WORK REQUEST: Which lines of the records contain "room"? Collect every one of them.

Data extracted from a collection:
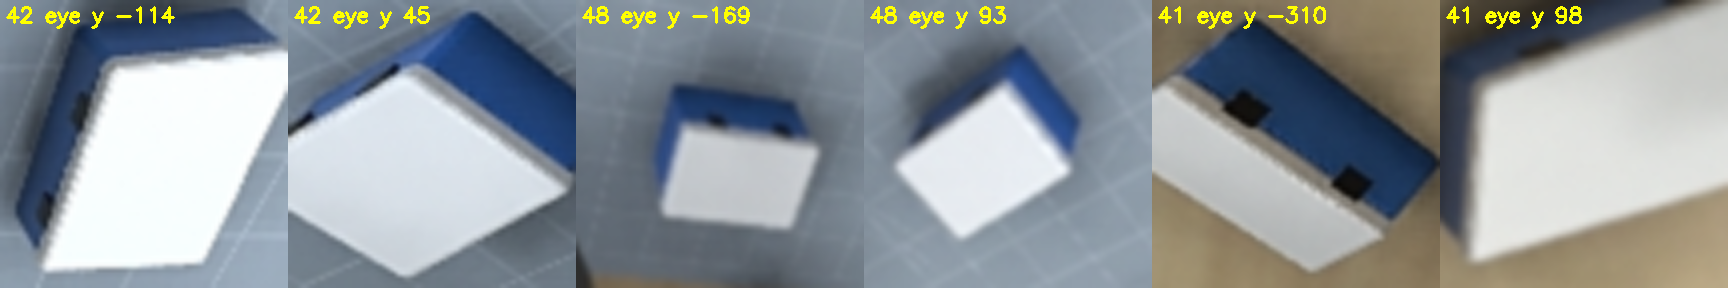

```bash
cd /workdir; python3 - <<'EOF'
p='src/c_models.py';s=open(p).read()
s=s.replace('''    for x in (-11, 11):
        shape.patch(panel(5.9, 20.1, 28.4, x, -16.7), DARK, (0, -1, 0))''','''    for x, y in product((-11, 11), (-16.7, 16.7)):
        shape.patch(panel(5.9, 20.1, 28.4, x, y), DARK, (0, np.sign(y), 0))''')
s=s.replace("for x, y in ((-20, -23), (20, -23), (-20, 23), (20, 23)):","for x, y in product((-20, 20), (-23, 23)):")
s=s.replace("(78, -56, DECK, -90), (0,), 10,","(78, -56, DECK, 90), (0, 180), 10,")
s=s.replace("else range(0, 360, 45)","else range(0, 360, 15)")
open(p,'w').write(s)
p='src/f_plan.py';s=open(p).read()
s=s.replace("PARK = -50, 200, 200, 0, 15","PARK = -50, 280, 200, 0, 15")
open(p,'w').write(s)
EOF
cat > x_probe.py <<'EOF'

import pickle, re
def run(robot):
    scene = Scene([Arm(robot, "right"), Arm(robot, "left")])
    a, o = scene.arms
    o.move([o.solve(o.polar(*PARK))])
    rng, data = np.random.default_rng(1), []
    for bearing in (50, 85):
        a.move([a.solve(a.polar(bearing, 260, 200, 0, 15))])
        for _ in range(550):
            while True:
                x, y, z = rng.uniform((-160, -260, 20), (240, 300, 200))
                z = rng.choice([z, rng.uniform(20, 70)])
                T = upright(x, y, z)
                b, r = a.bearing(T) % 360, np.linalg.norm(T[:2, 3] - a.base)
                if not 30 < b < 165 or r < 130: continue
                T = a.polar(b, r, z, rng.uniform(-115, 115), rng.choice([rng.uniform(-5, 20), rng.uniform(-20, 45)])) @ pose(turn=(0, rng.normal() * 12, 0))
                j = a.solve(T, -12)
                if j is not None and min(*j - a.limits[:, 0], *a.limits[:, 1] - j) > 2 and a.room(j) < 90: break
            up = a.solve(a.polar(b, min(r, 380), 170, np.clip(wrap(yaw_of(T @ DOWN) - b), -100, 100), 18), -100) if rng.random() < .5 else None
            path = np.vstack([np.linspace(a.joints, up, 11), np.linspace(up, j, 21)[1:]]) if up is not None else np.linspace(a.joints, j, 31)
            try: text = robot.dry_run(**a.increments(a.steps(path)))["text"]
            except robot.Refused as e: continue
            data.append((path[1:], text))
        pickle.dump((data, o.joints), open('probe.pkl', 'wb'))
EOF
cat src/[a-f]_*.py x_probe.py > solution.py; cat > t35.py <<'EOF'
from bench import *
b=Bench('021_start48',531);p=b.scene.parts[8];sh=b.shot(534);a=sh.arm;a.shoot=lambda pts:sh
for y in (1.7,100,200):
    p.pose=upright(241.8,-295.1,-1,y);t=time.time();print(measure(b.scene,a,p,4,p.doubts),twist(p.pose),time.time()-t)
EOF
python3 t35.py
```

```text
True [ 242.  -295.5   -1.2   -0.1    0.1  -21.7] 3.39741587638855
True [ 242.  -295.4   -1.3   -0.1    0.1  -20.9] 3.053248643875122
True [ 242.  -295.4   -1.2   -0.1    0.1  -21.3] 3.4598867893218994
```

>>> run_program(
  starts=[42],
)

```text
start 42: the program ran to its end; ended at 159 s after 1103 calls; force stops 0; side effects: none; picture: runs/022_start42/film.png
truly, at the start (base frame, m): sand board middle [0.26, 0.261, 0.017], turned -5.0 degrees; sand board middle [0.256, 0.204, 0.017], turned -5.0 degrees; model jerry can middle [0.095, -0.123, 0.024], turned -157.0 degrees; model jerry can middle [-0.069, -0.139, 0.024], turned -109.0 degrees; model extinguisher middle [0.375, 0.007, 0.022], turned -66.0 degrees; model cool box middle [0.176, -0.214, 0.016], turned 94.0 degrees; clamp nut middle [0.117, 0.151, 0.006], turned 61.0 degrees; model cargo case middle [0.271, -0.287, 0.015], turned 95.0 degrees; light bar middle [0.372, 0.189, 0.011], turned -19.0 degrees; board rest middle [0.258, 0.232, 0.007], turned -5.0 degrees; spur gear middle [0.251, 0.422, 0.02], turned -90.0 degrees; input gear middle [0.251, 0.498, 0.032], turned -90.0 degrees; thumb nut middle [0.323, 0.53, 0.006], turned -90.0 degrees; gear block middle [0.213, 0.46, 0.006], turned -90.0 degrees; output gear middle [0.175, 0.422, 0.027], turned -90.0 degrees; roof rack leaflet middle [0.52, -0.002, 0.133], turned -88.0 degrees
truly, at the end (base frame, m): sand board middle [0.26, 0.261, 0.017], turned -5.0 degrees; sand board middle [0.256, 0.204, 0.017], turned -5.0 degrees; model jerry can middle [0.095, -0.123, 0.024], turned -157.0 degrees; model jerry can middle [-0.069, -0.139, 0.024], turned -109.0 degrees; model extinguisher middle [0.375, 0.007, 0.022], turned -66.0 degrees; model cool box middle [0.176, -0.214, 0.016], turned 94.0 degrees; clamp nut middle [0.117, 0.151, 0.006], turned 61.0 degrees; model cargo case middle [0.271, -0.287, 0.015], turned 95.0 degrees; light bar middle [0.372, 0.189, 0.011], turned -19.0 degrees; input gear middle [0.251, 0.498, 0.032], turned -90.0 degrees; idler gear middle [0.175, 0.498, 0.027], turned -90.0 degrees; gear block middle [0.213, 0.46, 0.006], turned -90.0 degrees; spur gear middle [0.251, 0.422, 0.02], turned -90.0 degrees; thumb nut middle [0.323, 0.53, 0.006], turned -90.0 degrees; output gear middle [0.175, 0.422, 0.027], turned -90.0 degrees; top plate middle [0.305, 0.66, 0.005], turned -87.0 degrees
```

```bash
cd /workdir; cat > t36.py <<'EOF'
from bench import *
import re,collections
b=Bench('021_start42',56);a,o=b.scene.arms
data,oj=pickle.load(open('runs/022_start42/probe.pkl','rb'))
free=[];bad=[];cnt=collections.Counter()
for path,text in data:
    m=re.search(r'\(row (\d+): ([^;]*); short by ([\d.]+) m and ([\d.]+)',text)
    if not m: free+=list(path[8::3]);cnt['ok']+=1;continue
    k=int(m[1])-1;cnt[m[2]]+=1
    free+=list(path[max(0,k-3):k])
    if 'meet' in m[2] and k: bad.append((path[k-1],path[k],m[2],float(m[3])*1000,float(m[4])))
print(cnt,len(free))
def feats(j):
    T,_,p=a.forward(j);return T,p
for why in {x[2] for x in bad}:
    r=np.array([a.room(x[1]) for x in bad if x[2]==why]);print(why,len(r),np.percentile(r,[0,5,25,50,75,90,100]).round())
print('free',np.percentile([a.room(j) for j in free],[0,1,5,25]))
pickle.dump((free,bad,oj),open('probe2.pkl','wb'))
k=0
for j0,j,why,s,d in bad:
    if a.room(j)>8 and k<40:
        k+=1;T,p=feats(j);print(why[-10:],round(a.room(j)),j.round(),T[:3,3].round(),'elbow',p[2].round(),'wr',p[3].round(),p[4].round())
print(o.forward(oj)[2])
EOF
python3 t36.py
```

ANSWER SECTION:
                if j is not None and min(*j - a.limits[:, 0], *a.limits[:, 1] - j) > 2 and a.room(j) < 90: break
    r=np.array([a.room(x[1]) for x in bad if x[2]==why]);print(why,len(r),np.percentile(r,[0,5,25,50,75,90,100]).round())
print('free',np.percentile([a.room(j) for j in free],[0,1,5,25]))
    if a.room(j)>8 and k<40:
        k+=1;T,p=feats(j);print(why[-10:],round(a.room(j)),j.round(),T[:3,3].round(),'elbow',p[2].round(),'wr',p[3].round(),p[4].round())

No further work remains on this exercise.